Pandemic uncertainty about life and the future is especially hard on young people, according to Forefront. At the same time, fewer adults are watching out for their well being.
“There is more pressure on parents and guardians to fulfill the support roles that are usually shared with schools, coaches and youth workers,” Forefront’s website states.
“Kids don’t talk about it. They just do it,” Schneiderman said. “We need to teach the kids that they are not alone and the adults in their lives how to comfortably talk to them about it.”
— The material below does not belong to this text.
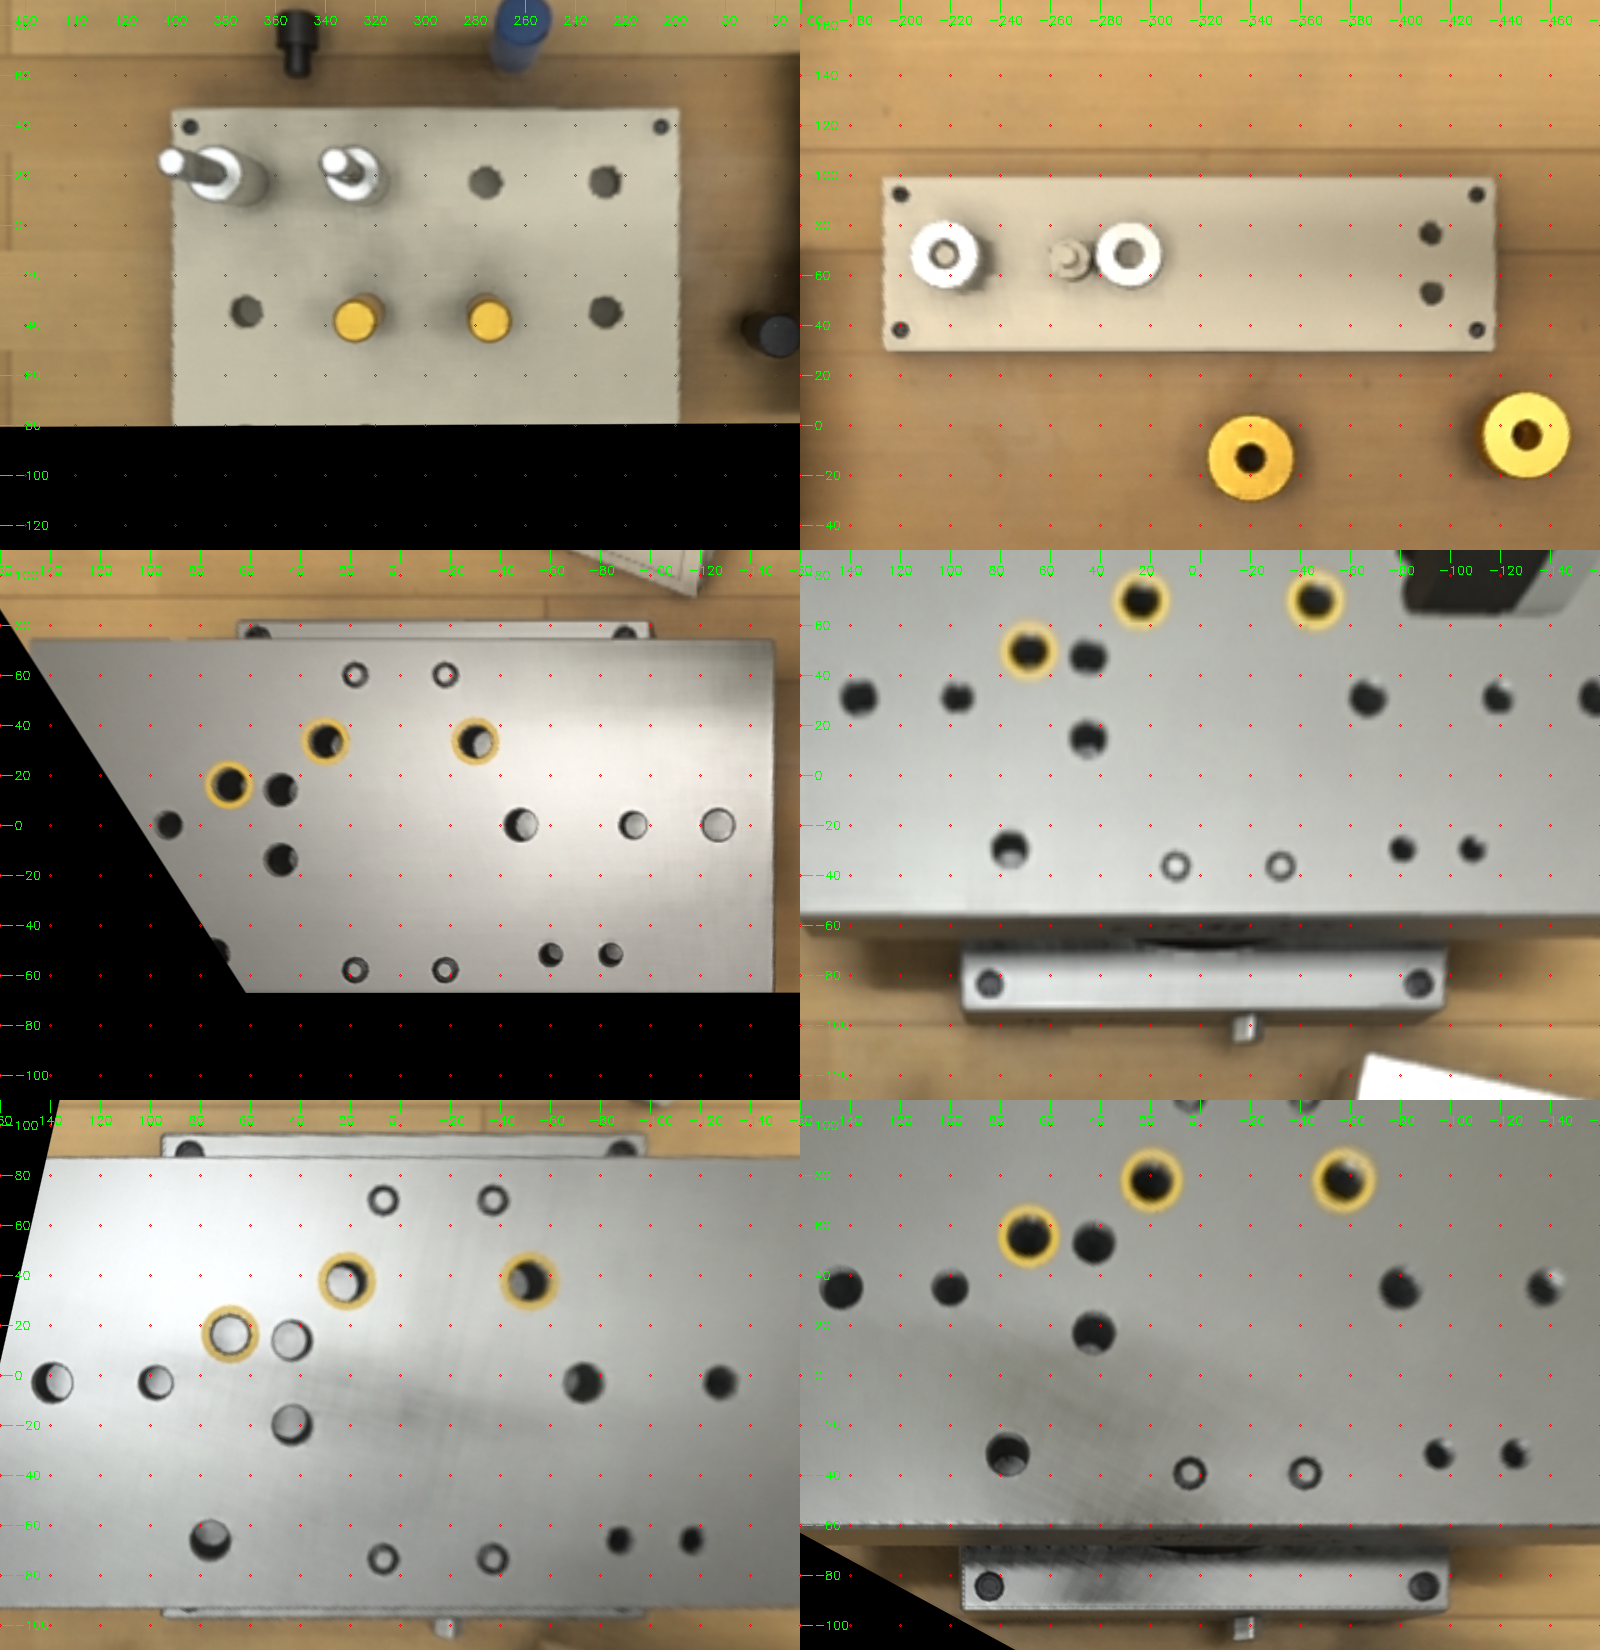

Even small actions can help, according to Forefront’s website. Check in with your child every day. Ask questions and listen carefully. Even just 15 minutes of uninterrupted daily attention “will do wonders” for your relationship and your kids’ certainty that they’re loved, according to Forefront.
John Bruns and Heather Wendling said they have been comforted by all the love and support they’ve received from the school community, friends and complete strangers who’ve heard the news.
“Each day gets a little better,” Bruns said.
When they’re feeling ready, they plan to undergo training to become NAMI presenters and give back some of that support and guidance.
“Reach out and ask different questions,” he said. “It may be awkward, but dig into your kid’s life like never before. How’s school? How are your friends? Is everything OK in your world?”